- From: C. M. Sperberg-McQueen <cmsmcq@blackmesatech.com>
- Date: Tue, 21 Dec 2021 10:39:54 -0700
- To: ixml <public-ixml@w3.org>
- Cc: "C. M. Sperberg-McQueen" <cmsmcq@blackmesatech.com>
Working through Steven’s test suite, I have encountered the test encoded in tests/expr1.ixml tests/expr1.inp tests/expr1.req You may want to look at the test case, but the short description is simple: the grammar marks a repeating nonterminal with ‘@‘ and a straightforward serialization of the parse tree produces <expression plusop='+' plusop='+' plusop='+'> ... </expression> which is not well-formed XML because it violates the "Unique Att Spec" well-formedness constraint. Is this a run-time error in the grammar analogous to using a nonterminal which is not an XML name but which turns out to need to be serialized as an element or attribute name? Is it a run-time error that is not in itself an error in the grammar but just something that prevents successful serialization of the result, analogous to an out-of-file-space error? (Only this is not a transient condition external to the grammar / input pair, this will happen every time we parse the given input against the given grammar.) The draft test-suite catalog vocabulary I have been working with so far allows three distinct assertions about a test case: - Parsing the input against the grammar produces an XML structurally equal to ... (an XML element given inline or externally). - The input is not a sentence in the language defined by the grammar (and it thus has no parse tree). - The character stream or XML element supplied as a grammar is not in fact a conforming ixml grammar (and thus cannot be used to parse the input). This situation appears to require a new kind of assertion. What should that assertion be?
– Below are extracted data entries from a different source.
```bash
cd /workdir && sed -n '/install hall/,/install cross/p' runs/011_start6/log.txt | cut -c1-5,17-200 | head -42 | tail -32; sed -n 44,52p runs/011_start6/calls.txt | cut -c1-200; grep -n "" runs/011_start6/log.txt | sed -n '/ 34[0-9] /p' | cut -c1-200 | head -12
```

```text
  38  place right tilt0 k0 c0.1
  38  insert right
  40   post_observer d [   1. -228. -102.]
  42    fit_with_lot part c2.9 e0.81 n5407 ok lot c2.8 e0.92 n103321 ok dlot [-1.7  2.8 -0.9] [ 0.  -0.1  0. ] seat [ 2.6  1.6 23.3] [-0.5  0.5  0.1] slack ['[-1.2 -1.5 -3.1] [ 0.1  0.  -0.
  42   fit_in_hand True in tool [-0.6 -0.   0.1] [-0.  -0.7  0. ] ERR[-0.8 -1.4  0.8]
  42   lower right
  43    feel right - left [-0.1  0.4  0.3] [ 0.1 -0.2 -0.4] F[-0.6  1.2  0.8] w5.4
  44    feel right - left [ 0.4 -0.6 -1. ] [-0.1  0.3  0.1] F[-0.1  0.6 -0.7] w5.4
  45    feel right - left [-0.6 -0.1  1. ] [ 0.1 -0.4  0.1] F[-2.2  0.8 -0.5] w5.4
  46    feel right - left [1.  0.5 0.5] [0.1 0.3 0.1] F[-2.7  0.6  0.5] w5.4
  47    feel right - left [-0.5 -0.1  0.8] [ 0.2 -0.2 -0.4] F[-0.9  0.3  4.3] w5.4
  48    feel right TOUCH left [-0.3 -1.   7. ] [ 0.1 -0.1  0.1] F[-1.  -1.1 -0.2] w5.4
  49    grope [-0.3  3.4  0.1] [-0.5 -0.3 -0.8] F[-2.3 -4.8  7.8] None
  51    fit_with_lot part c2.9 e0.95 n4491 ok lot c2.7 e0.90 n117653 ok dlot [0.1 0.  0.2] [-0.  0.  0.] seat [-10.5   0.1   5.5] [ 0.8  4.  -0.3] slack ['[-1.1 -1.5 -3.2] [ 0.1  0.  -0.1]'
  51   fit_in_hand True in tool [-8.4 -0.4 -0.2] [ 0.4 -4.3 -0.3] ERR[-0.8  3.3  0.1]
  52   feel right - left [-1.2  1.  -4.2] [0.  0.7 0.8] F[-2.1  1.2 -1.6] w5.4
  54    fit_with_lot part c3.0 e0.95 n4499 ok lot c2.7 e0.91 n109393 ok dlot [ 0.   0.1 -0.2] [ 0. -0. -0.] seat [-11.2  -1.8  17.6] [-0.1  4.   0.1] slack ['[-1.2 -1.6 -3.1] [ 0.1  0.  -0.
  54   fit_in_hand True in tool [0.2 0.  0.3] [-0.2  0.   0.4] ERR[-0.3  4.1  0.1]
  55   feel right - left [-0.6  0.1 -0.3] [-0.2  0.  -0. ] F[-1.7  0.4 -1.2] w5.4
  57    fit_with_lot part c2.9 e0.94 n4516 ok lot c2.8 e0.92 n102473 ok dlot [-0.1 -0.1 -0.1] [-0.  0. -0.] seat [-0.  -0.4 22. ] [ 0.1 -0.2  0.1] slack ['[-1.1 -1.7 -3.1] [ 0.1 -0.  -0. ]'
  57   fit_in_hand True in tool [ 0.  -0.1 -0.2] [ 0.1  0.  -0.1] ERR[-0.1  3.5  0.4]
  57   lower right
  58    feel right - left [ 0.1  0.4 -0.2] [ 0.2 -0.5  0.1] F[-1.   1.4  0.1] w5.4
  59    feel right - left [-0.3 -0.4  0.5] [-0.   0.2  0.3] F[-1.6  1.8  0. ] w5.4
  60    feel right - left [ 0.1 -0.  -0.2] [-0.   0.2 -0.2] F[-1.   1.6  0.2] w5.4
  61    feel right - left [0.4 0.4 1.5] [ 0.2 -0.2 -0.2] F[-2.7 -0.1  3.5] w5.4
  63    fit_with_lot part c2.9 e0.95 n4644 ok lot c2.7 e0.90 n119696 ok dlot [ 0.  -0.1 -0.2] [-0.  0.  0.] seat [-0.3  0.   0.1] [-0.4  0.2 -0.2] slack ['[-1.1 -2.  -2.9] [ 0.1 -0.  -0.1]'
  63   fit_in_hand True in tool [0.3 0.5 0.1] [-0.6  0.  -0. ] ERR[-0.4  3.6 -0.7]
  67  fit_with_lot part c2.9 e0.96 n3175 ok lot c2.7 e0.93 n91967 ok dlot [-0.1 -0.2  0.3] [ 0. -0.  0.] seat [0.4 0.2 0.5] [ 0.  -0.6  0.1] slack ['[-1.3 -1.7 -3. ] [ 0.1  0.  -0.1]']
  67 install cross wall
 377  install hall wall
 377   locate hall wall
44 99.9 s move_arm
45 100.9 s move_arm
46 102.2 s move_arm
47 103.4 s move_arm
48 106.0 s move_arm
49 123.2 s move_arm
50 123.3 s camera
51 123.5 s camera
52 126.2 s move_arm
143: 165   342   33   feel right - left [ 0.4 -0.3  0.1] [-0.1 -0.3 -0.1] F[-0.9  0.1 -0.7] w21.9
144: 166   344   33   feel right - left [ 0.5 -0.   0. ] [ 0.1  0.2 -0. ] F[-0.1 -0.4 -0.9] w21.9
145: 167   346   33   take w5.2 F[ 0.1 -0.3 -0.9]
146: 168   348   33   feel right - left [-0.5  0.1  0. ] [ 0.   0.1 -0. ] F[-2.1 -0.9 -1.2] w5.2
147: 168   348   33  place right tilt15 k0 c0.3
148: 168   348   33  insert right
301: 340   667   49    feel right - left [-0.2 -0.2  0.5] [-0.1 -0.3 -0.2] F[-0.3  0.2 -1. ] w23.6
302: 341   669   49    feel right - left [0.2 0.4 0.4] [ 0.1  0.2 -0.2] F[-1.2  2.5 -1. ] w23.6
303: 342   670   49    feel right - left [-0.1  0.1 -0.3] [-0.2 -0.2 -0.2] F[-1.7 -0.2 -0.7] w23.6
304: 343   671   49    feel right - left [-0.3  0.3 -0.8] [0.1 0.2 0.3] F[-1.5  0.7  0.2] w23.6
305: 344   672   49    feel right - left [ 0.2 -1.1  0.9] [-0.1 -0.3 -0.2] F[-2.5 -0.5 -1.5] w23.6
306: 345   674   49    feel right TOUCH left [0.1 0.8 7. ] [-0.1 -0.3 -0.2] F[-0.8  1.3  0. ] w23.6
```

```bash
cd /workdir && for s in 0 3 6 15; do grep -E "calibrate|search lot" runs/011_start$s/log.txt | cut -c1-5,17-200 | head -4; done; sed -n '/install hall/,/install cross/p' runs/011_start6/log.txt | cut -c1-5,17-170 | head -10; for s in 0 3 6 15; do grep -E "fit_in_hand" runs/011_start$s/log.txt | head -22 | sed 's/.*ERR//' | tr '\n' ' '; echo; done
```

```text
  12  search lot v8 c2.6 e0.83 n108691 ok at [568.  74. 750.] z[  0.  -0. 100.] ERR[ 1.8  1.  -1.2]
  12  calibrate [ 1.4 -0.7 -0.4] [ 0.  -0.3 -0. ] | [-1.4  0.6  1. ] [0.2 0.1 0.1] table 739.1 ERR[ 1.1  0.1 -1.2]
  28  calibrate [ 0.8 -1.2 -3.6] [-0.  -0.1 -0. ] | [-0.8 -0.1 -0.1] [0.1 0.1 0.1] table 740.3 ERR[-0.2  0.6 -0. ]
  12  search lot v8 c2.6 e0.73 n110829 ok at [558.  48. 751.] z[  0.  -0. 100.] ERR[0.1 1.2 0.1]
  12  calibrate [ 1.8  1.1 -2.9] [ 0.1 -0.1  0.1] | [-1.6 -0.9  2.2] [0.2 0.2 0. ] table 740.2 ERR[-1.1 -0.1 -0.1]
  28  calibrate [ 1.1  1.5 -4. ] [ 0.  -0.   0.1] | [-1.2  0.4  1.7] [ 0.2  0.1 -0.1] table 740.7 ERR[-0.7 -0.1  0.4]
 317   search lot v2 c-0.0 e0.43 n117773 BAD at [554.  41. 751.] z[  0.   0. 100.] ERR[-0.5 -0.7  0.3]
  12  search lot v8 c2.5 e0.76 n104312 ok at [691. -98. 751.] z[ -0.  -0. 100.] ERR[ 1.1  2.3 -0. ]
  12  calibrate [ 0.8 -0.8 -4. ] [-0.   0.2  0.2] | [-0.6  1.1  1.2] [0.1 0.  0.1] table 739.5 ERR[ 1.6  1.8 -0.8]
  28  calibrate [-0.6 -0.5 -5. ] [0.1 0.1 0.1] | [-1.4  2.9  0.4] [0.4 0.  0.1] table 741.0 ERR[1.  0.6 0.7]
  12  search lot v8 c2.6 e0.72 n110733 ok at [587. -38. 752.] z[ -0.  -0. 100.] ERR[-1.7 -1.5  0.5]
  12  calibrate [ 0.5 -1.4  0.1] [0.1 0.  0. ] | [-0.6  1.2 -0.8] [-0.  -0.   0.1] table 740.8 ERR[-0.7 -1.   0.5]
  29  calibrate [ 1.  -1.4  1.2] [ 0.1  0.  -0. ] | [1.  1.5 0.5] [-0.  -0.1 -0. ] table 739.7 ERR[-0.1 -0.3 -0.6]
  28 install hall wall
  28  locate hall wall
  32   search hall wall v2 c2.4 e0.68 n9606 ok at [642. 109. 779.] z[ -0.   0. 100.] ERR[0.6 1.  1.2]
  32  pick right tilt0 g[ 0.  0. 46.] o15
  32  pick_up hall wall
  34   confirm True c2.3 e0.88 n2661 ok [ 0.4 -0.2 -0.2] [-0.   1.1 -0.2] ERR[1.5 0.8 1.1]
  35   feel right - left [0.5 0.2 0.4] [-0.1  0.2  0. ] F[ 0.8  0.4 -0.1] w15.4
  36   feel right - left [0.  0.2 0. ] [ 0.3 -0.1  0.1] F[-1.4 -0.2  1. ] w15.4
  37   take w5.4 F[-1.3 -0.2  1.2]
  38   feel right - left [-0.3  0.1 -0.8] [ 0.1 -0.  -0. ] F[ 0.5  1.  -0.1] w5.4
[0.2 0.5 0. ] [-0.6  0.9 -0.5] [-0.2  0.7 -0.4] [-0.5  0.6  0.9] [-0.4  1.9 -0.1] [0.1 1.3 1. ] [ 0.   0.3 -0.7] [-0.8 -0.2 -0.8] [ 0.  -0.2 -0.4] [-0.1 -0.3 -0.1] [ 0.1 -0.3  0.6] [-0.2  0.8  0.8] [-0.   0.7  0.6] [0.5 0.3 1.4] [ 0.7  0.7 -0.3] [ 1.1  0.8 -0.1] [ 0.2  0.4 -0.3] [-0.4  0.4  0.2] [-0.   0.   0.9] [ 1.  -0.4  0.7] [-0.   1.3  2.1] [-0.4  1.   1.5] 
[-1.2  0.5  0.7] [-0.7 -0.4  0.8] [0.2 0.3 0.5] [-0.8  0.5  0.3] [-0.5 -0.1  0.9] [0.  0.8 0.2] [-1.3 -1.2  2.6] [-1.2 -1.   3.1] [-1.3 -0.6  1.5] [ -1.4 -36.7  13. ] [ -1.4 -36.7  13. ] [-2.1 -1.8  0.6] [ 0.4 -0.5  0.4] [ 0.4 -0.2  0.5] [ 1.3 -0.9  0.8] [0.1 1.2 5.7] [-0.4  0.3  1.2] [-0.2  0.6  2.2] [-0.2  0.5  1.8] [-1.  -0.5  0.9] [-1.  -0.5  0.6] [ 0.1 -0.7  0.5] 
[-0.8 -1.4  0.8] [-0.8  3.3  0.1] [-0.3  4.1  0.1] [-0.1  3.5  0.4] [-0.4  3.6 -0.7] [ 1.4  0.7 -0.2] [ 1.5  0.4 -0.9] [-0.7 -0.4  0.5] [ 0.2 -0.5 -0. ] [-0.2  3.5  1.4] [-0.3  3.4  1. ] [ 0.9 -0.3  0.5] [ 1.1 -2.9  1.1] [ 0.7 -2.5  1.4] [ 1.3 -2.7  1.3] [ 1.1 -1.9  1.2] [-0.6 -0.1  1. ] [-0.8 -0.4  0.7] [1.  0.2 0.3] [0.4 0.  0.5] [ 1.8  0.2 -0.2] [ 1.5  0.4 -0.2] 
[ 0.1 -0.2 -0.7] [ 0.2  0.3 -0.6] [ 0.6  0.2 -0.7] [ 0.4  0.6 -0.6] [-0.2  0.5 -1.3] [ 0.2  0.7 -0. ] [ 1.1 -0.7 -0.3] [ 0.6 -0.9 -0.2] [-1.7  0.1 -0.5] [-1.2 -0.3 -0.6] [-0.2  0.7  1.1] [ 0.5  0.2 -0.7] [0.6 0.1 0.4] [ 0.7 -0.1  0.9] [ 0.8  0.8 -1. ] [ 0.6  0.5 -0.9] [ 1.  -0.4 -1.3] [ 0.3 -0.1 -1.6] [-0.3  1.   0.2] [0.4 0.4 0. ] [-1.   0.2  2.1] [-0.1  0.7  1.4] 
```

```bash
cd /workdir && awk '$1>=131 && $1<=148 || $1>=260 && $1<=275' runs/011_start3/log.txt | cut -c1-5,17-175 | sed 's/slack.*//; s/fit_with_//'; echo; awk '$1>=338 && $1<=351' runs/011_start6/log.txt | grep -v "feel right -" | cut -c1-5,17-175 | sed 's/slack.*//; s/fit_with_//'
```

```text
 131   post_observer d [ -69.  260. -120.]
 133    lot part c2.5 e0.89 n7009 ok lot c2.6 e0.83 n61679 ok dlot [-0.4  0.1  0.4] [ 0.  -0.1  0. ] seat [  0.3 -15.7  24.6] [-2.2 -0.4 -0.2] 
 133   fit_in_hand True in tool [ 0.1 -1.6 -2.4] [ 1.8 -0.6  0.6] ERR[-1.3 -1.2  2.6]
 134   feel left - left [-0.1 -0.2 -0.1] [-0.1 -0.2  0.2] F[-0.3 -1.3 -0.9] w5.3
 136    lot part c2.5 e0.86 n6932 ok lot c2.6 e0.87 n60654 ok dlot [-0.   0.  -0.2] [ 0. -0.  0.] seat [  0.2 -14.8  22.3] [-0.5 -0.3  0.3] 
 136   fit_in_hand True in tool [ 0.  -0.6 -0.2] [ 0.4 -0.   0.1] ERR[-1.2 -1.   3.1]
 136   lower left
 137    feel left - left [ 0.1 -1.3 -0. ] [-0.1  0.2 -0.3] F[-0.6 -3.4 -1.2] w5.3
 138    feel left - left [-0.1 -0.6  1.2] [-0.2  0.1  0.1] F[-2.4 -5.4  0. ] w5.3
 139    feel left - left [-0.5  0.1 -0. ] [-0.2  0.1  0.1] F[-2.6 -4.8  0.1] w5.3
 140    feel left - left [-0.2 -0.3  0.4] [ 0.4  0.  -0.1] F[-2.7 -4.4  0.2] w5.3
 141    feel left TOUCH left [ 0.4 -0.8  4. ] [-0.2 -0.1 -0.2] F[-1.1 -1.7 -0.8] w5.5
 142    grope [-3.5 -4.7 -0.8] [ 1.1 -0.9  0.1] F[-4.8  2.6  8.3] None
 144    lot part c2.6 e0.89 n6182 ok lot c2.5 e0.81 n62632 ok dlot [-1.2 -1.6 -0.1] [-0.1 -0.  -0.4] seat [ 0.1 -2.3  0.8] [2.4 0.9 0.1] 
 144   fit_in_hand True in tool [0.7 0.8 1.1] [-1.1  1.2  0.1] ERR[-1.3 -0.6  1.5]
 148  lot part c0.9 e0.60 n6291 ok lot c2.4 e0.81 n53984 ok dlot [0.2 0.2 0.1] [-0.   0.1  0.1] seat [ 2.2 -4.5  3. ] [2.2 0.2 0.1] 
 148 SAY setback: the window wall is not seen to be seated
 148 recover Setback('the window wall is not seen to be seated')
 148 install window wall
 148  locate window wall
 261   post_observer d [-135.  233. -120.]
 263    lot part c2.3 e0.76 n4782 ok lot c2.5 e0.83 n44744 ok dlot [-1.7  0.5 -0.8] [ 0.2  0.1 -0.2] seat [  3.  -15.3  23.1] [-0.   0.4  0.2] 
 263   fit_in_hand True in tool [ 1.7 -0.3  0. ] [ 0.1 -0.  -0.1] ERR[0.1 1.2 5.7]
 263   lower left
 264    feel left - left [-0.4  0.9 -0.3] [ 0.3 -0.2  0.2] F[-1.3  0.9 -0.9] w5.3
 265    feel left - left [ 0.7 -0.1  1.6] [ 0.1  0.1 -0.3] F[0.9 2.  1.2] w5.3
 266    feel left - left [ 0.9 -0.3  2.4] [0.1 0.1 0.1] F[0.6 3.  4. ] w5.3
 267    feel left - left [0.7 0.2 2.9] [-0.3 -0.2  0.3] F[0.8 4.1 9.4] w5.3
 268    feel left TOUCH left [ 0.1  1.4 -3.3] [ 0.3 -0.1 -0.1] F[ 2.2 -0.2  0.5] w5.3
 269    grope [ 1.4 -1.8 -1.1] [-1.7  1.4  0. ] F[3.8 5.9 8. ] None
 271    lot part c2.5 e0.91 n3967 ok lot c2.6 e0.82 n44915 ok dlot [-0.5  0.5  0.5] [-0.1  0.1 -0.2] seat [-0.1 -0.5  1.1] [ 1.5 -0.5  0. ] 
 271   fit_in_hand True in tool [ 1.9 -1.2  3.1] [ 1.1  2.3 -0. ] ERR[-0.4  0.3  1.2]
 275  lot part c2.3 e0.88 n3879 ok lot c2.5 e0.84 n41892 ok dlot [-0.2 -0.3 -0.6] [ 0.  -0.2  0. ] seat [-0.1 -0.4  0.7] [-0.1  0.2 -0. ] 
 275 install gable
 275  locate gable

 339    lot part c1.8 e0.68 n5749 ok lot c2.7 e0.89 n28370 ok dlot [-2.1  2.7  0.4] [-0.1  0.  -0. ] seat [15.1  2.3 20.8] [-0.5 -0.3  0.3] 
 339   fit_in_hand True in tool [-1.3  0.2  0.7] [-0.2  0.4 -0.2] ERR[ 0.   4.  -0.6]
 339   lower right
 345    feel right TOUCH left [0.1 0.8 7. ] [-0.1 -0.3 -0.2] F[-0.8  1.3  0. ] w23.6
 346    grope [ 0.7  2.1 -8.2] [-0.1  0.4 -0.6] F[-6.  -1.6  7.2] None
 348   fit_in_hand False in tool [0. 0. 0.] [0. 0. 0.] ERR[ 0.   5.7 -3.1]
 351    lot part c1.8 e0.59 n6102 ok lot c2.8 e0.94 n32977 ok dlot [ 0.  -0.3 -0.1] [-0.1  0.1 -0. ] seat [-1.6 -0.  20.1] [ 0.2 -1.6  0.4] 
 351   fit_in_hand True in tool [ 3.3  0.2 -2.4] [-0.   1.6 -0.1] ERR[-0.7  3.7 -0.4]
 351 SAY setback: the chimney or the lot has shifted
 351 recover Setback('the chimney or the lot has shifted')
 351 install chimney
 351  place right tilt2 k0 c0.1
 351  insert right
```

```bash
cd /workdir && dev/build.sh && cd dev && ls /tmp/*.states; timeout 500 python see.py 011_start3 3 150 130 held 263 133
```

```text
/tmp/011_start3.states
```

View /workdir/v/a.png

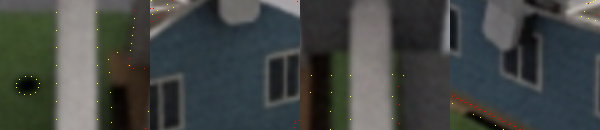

Perhaps - The abstract syntax tree described by the grammar for this input cannot be serialized as well-formed XML. ? That would cover both unserializable nonterminals and multiple attributes. But if unserializable nonterminals and multiple attributes are regarded as errors in the grammar (perhaps only detectable at input parse time), then the correct assertion for this test case is the 'not-a-grammar' assertion. As far as I can tell, the spec does not currently address violations of well-formedness constraints other than unserializable names. It needs to. Michael p.s. For now, I am marking this as an error in the grammar in my catalog of Steven’s test cases.